Rep. Rodney Davis (R-IL and also Paul Ryan's butt) didn't know what hit him.
It was a bucketload of facts via Ali Velshi.
Partial transcript via Media Matters:
ALI VELSHI (HOST): We've seen it under the Reagan administration, we've seen it in the UK recently. When you lower tax rates on corporations, you don't see any corresponding wage increase in the United States. That's the bottom line. There's just no evidence of that actually happening. So I'll tell you what happens, if you are a company or you’re wealthy in America and you lose the estate tax and you lose the AMT and you get the corporate tax rate reduced from 35 to 20, those are absolute gains. there is no question that’s going to happen if one of these bills passes. But if you're middle class you know you'll get an average $1,200 gain and everything else is a hope. You hope economic growth will hit 3%, you hope the companies will take the savings that they have in taxes and somehow build factories that'll employ more people and not outsource. So you know what I am saying, if you're middle class in America, this is on a wish and prayer. If you're rich, this is a gift.

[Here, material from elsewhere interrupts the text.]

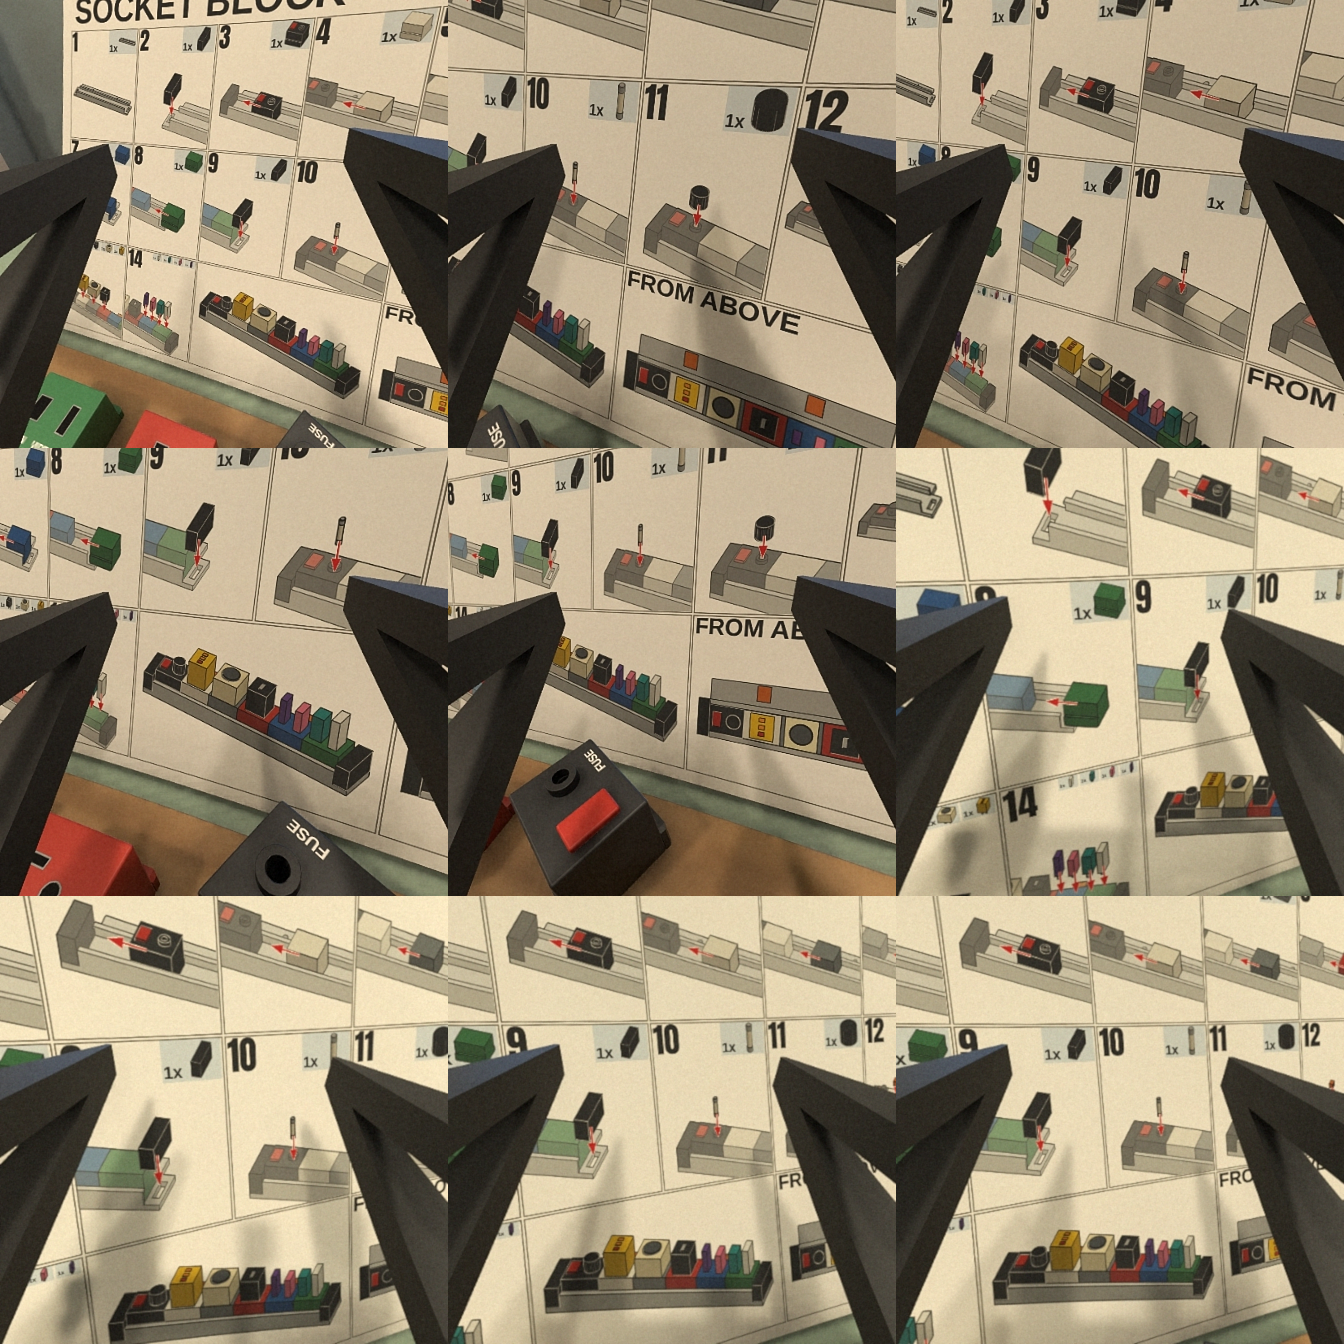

REP. RODNEY DAVIS (R-IL): I don't think so. As a matter of fact, you and I must have a distinct disagreement on what the American economy and small businesses throughout this country are going to do when we put more money into their pockets and allow them to invest more money in their businesses. They are going to buy more equipment, this manufacturing and --
VELSHI: Why, sir? Why? Congressman, there's no shortage of capital in this country for businesses --
DAVIS: Because I've seen it happen --
VELSHI: Interest rates are as low as they've ever been. Money is everywhere to be had. Companies are not expanding, not because of the shortages of capital or money or tax rates are too high. You know why companies expand? When there's demand. I just don't know where you are going to think this all of a sudden demand is going to pop up when you don't give the people the break, you give the companies the break. Companies have a lot of money.

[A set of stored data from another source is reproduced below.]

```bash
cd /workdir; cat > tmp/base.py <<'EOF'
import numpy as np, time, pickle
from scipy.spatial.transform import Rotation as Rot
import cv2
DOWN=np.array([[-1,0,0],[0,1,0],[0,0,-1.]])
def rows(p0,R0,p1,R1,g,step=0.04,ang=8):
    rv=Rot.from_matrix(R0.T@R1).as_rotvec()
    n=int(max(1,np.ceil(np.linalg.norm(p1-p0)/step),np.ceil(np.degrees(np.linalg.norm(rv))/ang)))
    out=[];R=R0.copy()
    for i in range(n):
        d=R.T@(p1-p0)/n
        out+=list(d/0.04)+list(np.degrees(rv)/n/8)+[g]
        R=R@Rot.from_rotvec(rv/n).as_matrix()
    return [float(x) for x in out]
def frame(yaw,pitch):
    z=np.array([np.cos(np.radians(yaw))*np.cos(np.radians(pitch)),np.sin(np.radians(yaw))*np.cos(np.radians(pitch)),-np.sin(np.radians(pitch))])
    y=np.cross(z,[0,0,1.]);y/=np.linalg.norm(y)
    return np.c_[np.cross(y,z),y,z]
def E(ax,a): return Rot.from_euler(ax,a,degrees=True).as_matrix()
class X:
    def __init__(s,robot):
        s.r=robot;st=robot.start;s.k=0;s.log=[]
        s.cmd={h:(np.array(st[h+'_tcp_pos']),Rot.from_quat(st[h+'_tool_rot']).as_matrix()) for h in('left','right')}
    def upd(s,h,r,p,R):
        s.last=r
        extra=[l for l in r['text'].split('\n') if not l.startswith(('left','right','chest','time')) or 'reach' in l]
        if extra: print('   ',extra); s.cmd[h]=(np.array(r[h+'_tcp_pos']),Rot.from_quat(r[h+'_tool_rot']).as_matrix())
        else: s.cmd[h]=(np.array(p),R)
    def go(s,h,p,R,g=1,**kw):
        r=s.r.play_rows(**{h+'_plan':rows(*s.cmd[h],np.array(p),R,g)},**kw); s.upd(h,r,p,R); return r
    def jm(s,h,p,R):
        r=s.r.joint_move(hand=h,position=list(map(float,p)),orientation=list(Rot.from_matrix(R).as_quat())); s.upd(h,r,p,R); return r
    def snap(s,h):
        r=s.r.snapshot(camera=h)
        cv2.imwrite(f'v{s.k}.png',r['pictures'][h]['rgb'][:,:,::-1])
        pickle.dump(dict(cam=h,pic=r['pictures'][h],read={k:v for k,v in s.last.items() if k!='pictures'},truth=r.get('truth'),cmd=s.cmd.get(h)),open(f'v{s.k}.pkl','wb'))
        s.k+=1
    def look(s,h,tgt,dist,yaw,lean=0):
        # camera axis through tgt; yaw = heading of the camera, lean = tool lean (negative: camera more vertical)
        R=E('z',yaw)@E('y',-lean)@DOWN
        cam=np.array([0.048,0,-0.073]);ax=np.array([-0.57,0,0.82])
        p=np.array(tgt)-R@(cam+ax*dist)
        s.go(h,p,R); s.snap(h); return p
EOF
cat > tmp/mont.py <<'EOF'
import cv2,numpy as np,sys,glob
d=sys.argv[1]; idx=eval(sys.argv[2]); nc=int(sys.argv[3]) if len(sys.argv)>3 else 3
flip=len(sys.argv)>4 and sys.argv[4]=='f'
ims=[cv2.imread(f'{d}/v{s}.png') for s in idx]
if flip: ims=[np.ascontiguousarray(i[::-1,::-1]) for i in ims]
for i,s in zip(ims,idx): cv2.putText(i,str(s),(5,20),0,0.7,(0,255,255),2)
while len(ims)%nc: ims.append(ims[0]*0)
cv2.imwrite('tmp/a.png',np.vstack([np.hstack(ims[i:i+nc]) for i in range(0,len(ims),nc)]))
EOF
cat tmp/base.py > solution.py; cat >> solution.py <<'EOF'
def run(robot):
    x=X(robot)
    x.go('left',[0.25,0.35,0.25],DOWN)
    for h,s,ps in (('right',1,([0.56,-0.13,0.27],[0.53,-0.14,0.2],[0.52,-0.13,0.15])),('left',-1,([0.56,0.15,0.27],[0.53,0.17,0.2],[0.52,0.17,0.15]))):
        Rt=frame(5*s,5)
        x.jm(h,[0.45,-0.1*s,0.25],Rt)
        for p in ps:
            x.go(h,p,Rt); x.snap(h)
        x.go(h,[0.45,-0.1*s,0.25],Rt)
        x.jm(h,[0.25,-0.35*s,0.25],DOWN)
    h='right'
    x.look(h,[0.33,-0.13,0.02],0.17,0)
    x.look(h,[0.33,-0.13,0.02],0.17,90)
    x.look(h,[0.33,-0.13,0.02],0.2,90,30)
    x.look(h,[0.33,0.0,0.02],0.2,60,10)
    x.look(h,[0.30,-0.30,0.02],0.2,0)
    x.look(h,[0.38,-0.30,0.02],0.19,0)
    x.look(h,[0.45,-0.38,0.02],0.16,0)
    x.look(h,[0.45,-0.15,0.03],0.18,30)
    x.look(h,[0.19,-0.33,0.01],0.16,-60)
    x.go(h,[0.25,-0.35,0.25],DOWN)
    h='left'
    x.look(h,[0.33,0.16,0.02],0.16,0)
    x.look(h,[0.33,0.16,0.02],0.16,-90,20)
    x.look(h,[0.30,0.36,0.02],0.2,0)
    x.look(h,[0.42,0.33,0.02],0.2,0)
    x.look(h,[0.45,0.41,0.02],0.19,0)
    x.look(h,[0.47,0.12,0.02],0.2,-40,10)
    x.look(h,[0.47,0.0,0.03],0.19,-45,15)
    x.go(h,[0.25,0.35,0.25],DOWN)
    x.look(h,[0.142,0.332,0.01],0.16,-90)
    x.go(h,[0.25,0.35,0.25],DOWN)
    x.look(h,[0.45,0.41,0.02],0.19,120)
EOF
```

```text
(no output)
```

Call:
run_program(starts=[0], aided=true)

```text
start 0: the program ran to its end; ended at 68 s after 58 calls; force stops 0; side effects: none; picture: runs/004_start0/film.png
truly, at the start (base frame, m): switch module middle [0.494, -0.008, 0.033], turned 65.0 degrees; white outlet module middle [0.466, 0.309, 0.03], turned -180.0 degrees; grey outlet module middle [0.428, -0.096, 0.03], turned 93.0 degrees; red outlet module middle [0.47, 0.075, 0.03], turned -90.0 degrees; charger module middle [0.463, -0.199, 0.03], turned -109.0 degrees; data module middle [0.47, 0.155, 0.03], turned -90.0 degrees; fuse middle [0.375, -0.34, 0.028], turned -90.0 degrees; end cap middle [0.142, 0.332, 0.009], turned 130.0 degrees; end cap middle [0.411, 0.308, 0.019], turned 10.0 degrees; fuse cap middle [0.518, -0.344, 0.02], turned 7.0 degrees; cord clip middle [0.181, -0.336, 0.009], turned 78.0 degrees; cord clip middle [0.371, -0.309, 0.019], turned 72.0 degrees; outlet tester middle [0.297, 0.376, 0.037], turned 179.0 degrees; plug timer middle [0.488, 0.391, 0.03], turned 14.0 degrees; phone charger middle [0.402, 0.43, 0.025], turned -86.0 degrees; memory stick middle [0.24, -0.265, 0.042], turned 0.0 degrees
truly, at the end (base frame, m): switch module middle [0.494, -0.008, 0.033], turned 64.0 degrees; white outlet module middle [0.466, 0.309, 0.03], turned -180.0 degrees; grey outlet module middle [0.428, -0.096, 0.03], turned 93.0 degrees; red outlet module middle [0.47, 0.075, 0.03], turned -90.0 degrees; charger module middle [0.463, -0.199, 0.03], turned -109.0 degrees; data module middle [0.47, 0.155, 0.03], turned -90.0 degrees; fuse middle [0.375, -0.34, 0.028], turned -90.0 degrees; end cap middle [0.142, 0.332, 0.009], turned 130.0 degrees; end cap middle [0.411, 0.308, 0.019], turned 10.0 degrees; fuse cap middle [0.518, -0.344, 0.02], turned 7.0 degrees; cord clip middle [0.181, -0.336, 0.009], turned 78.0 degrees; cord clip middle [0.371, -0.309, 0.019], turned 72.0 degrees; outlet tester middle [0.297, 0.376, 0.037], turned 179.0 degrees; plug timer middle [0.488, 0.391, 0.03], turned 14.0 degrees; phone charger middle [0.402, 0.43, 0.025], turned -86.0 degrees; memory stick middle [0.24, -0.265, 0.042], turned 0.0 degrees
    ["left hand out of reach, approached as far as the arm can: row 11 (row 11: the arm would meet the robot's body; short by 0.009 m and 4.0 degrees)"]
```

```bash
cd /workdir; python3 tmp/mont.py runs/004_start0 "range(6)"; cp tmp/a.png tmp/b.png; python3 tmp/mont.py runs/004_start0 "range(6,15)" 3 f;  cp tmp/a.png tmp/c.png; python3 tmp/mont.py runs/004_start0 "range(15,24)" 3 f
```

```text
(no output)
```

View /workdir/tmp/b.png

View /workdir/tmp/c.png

DAVIS: We believe we are giving -- you look at the individual tax bracket changes that we've put forth and we are focusing completely on the middle income and lower income families. They're going to be able to ensure that their taxable income continues to go down, and that means also a fair, flatter, and simpler tax code to allow them to put more money in their pockets and participate in their local economies and help their Main Street businesses. And I do believe that companies in our Main Streets are going to continue to invest and grow in our communities to be able to help create the jobs that we know are going to be a part of this package once it passes.

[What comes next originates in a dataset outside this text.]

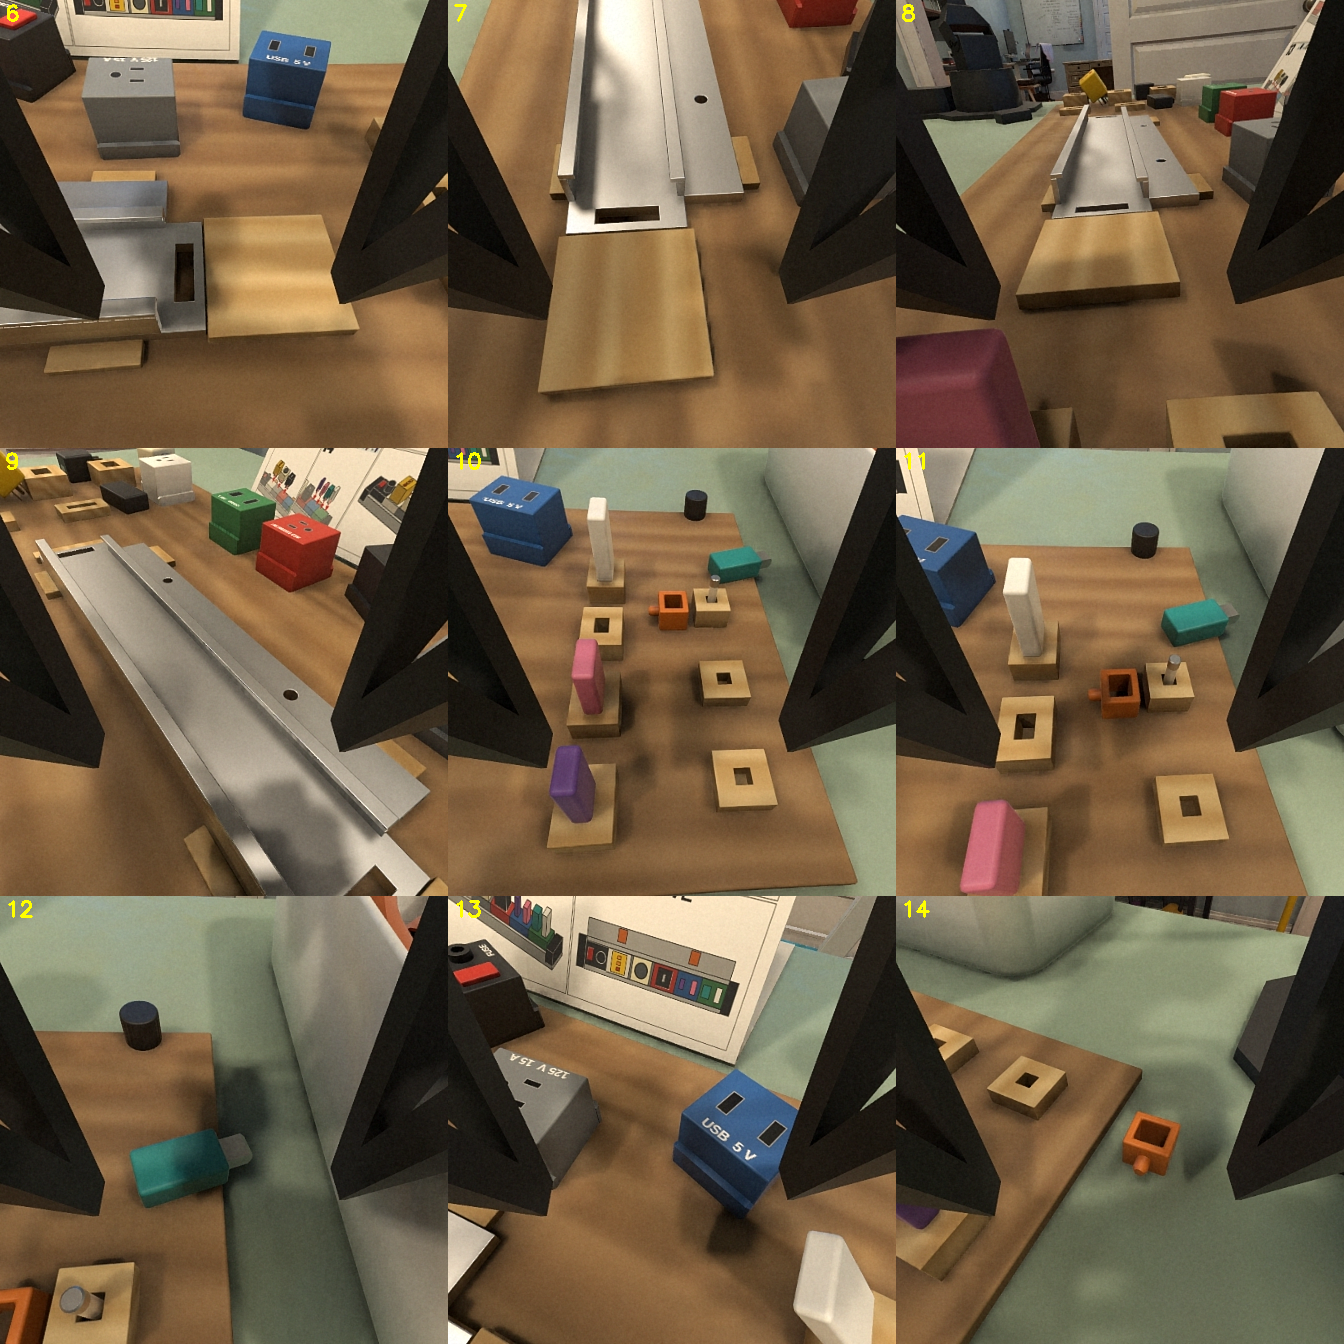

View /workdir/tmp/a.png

VELSHI: I am going to put it on the screen. You won't be able to see it but I'll tell what you it is. This is the Reagan tax cuts when corporate tax rates went from 46% to 34%, wages fell for five straight years by as much as $3,000 adjusting for inflation. There is just no evidence that tax cuts result in higher wages. I'd be happy to study anything you give me that tells me otherwise. I feel like you are working off of talking points, sir.